Despite the rhetoric of ‘we are all in this together’ during the COVID-19 pandemic, not all families experienced schooling disruption in 2020–2022 equally. Middle-class parents typically enjoy significant advantage over parents in working-class occupations. To illuminate class-based differences in parental engagement during the COVID-19 pandemic, here we present data from interviews with 15 middle-class Canadian parents.

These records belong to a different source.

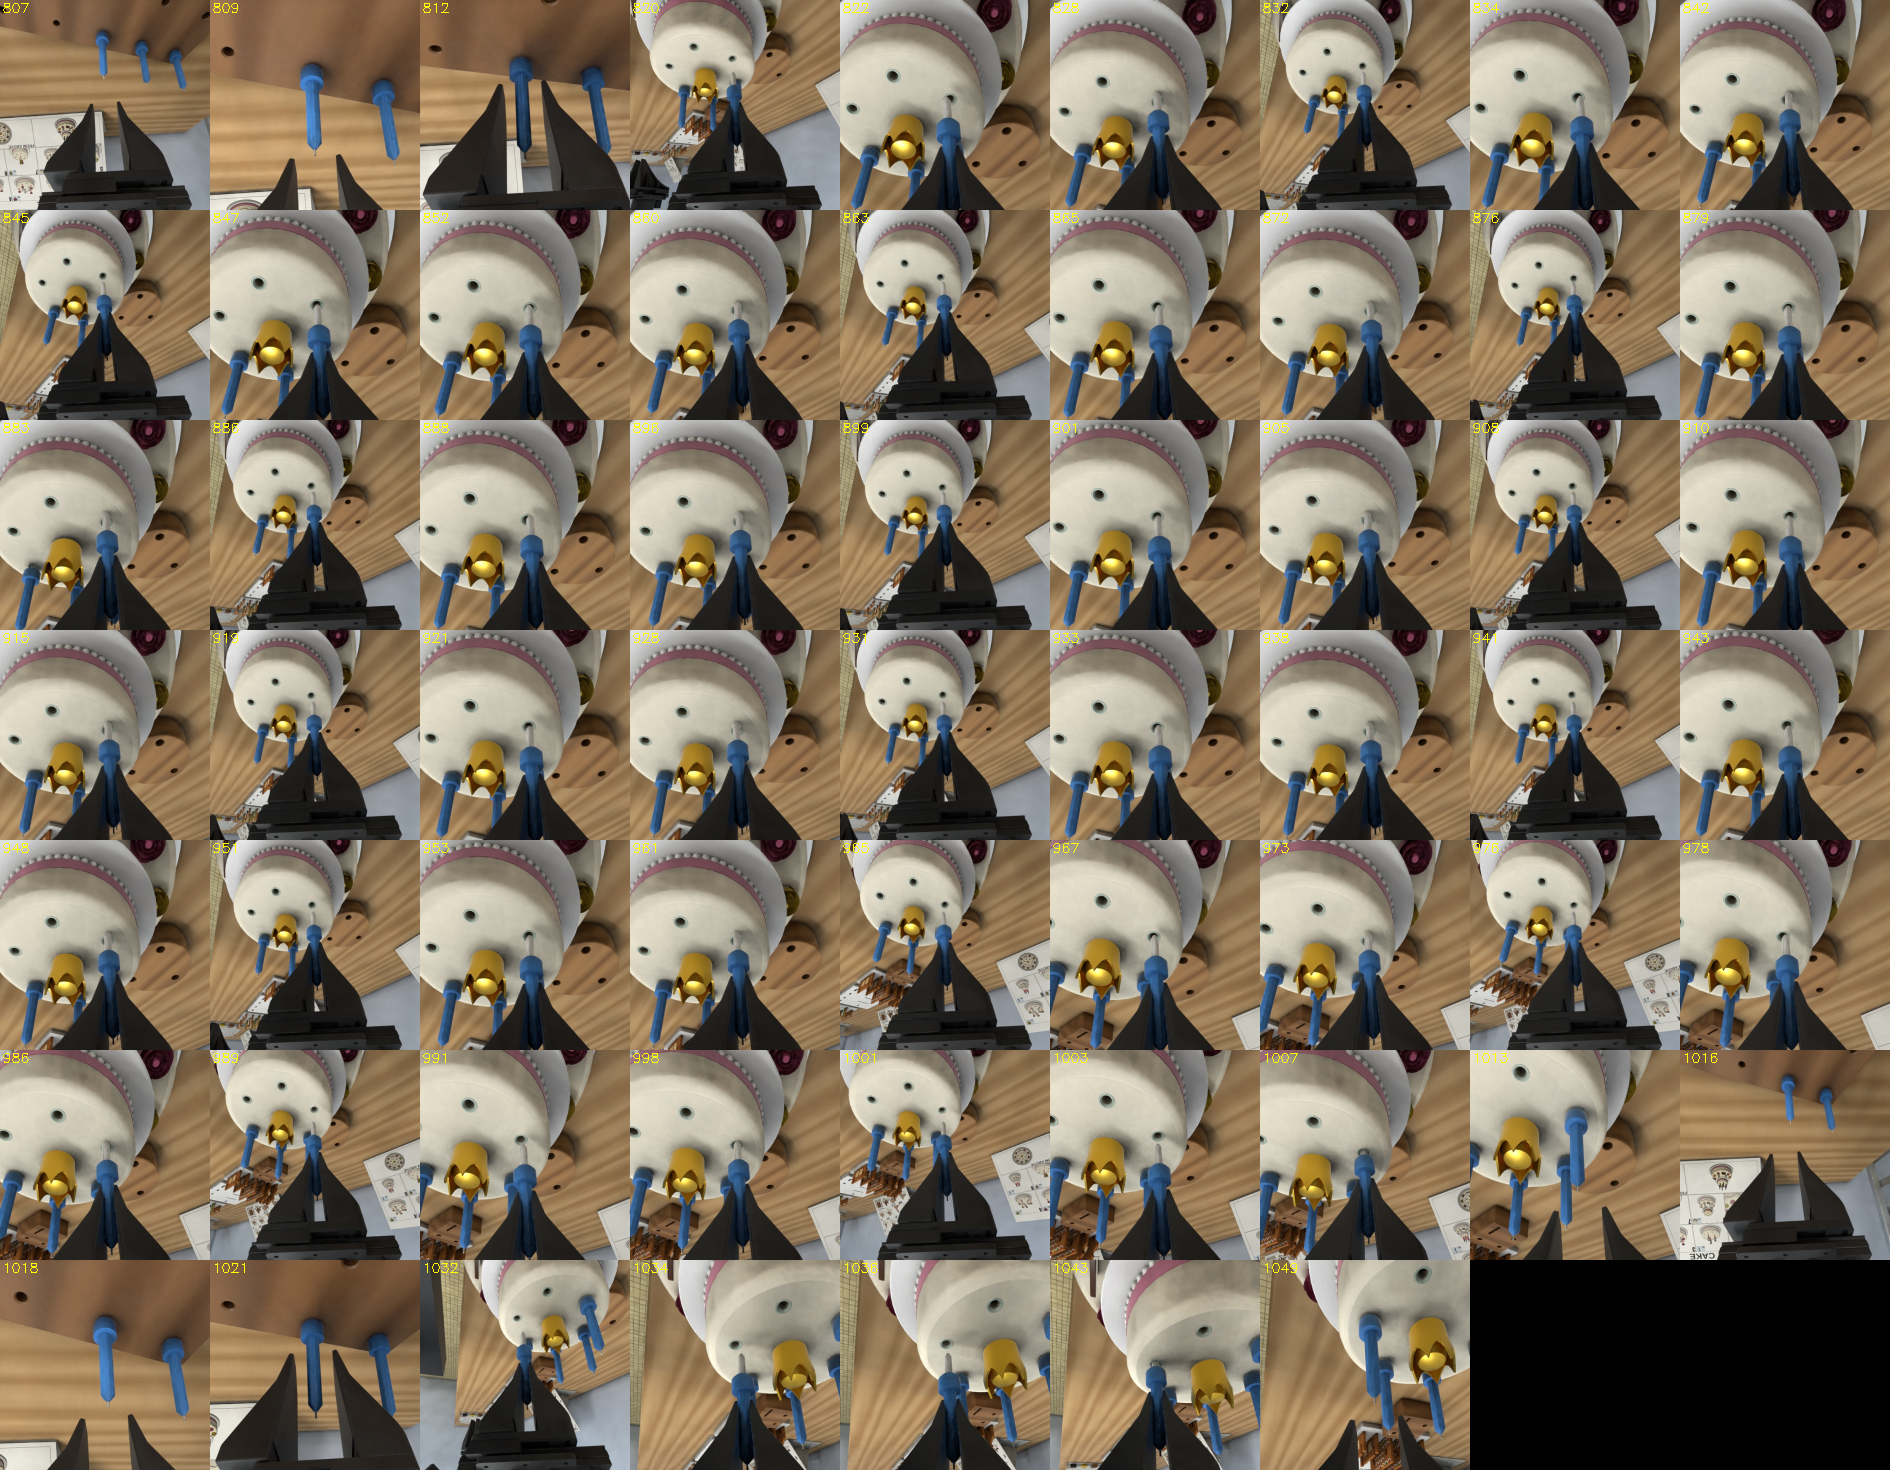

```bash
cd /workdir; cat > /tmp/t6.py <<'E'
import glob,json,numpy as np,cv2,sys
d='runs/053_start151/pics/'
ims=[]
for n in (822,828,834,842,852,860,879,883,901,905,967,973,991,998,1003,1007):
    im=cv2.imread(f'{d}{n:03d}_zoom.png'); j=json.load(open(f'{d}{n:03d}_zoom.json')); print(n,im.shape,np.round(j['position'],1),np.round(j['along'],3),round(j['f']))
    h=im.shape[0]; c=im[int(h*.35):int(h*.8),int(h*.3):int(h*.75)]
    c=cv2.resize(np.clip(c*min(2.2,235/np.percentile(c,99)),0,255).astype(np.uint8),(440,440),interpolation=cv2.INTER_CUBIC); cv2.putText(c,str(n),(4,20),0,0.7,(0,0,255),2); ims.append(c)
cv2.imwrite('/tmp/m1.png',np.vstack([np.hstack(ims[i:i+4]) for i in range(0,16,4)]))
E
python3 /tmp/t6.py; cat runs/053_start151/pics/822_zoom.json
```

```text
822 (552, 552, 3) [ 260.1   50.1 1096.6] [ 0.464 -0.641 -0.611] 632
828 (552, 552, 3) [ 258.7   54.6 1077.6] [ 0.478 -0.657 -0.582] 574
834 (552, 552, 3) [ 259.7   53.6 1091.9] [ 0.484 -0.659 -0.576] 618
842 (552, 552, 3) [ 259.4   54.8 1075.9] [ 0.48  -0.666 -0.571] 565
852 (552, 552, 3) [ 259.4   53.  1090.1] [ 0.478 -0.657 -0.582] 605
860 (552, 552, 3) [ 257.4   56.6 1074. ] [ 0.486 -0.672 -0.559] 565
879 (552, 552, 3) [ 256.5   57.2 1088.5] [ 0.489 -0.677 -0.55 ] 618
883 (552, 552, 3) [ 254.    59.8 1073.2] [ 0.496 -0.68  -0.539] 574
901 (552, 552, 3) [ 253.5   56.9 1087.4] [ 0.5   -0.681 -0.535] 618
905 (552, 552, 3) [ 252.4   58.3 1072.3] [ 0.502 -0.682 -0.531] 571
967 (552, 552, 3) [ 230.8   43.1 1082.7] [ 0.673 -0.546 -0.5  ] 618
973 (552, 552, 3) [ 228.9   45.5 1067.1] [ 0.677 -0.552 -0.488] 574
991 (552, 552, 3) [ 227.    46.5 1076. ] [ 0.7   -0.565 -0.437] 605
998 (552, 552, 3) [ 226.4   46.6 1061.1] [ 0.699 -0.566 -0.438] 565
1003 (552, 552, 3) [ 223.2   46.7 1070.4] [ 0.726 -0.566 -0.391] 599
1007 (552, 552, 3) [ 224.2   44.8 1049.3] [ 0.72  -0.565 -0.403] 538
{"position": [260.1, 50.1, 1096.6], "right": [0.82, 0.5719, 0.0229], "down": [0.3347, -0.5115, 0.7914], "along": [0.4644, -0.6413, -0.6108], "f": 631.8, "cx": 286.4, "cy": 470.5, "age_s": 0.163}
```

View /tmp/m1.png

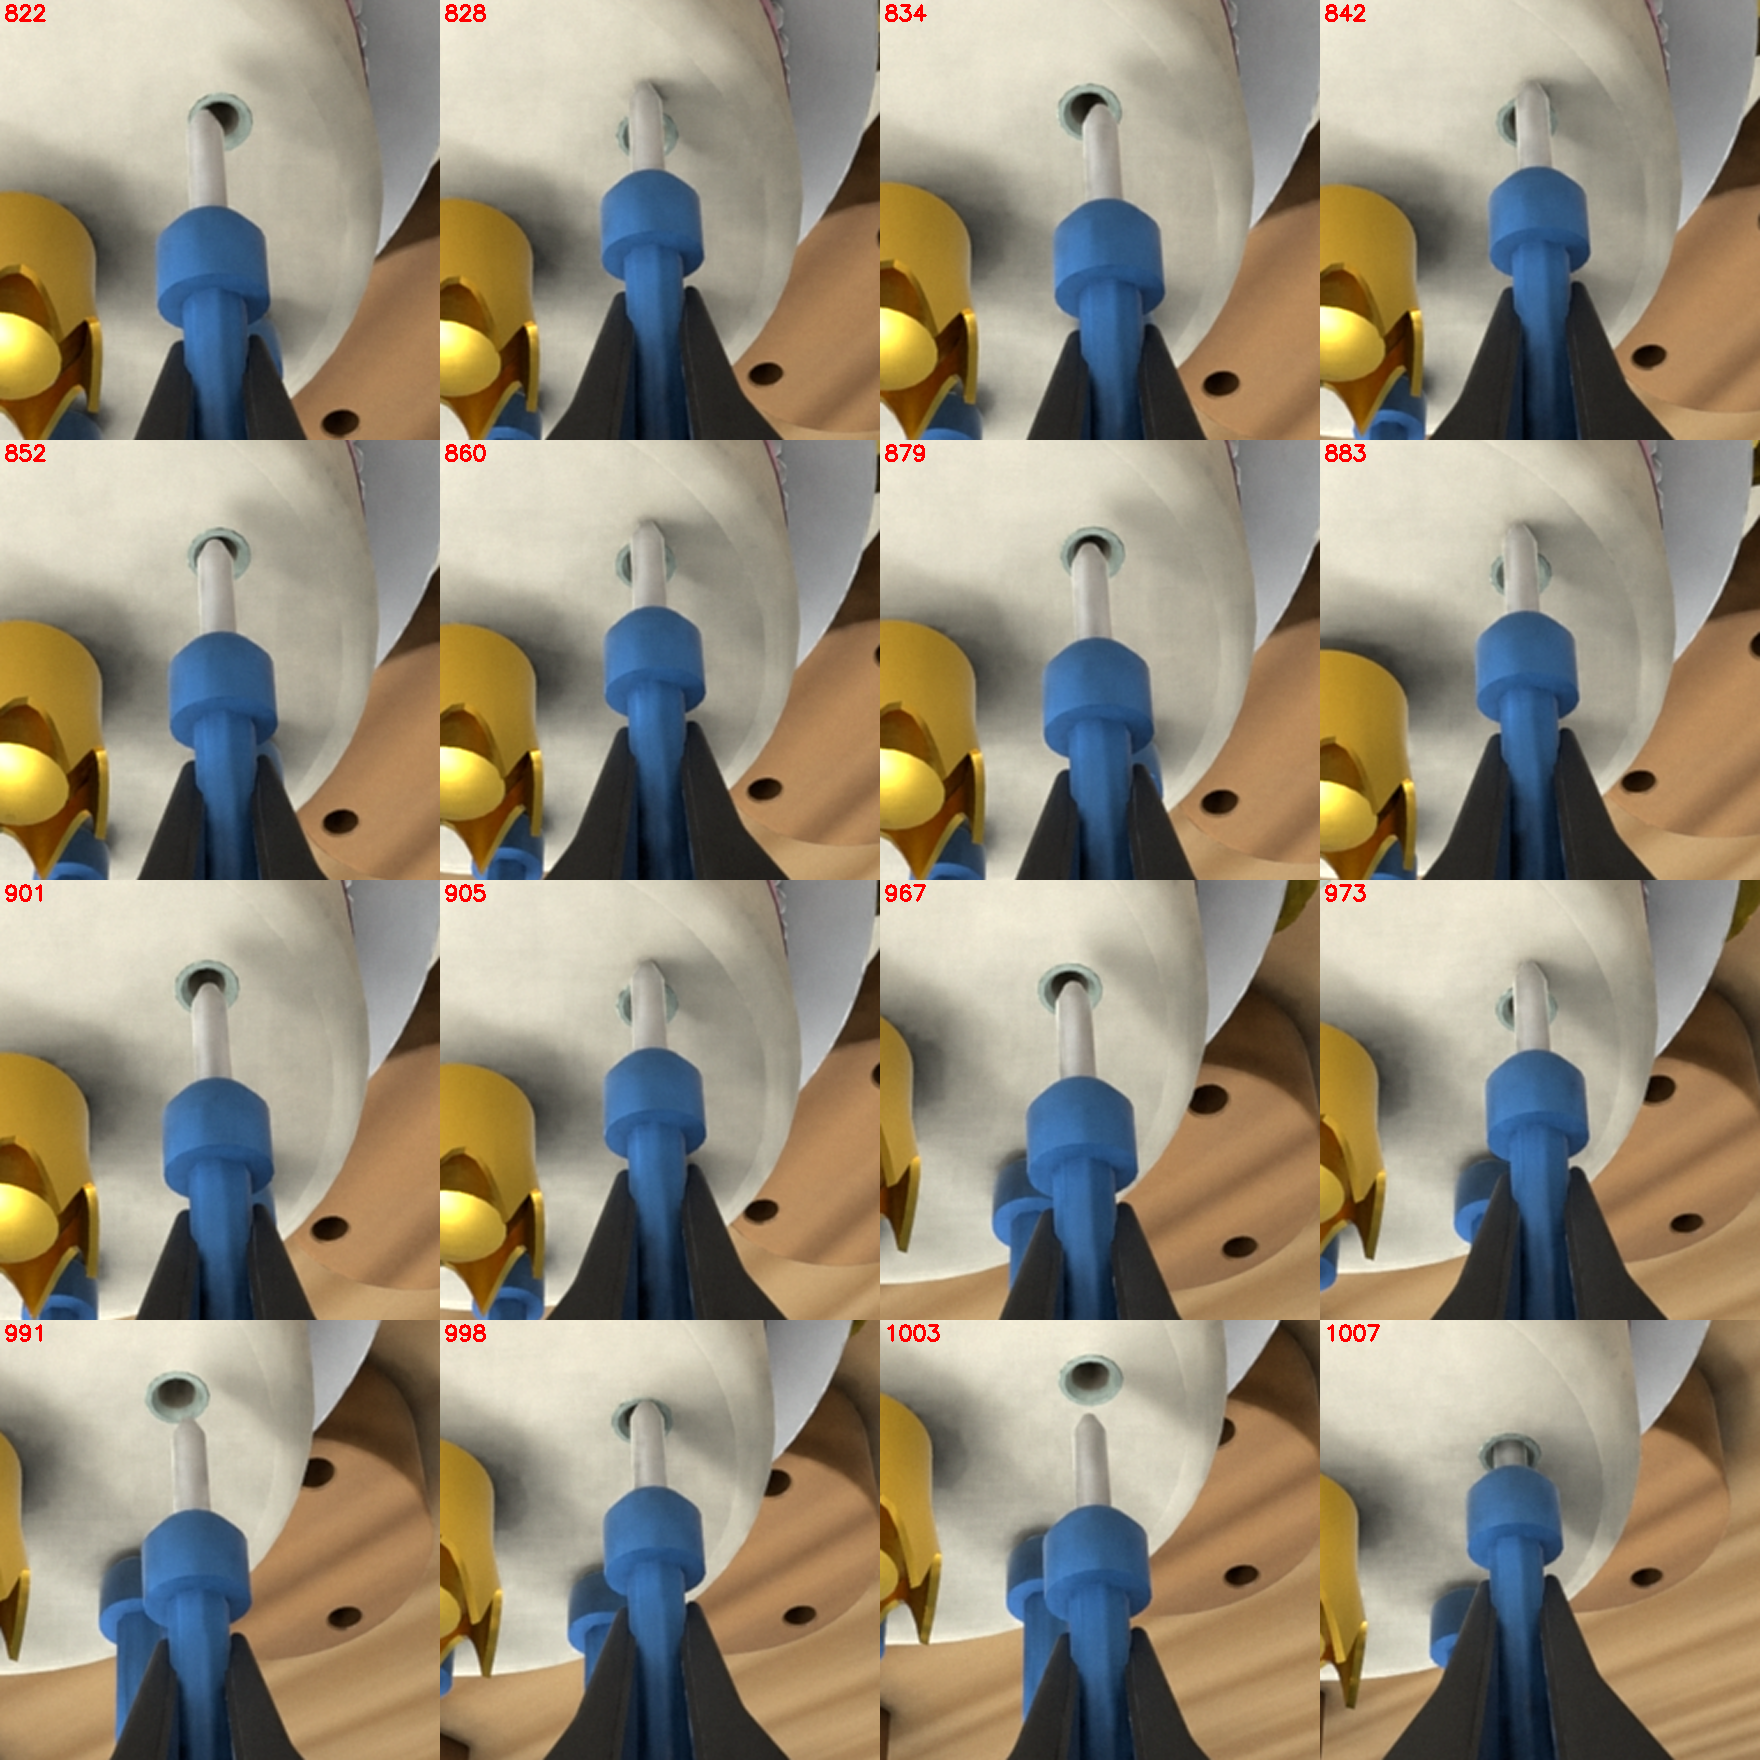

We found that middle-class parents successfully mobilized their economic, social, and cultural capital to manage challenges they faced: lack of structure and routine, lack of communication with the school, perceived low quality of instruction and resources, student isolation during online learning, and parental stress about children’s schooling during the pandemic. The main implication of the study is that although middle-class parents in the study acknowledged their privilege more compared to prior research on middle-class parental engagement, ultimately, their individual solutions to pandemic challenges merely exacerbated existing social inequalities in education.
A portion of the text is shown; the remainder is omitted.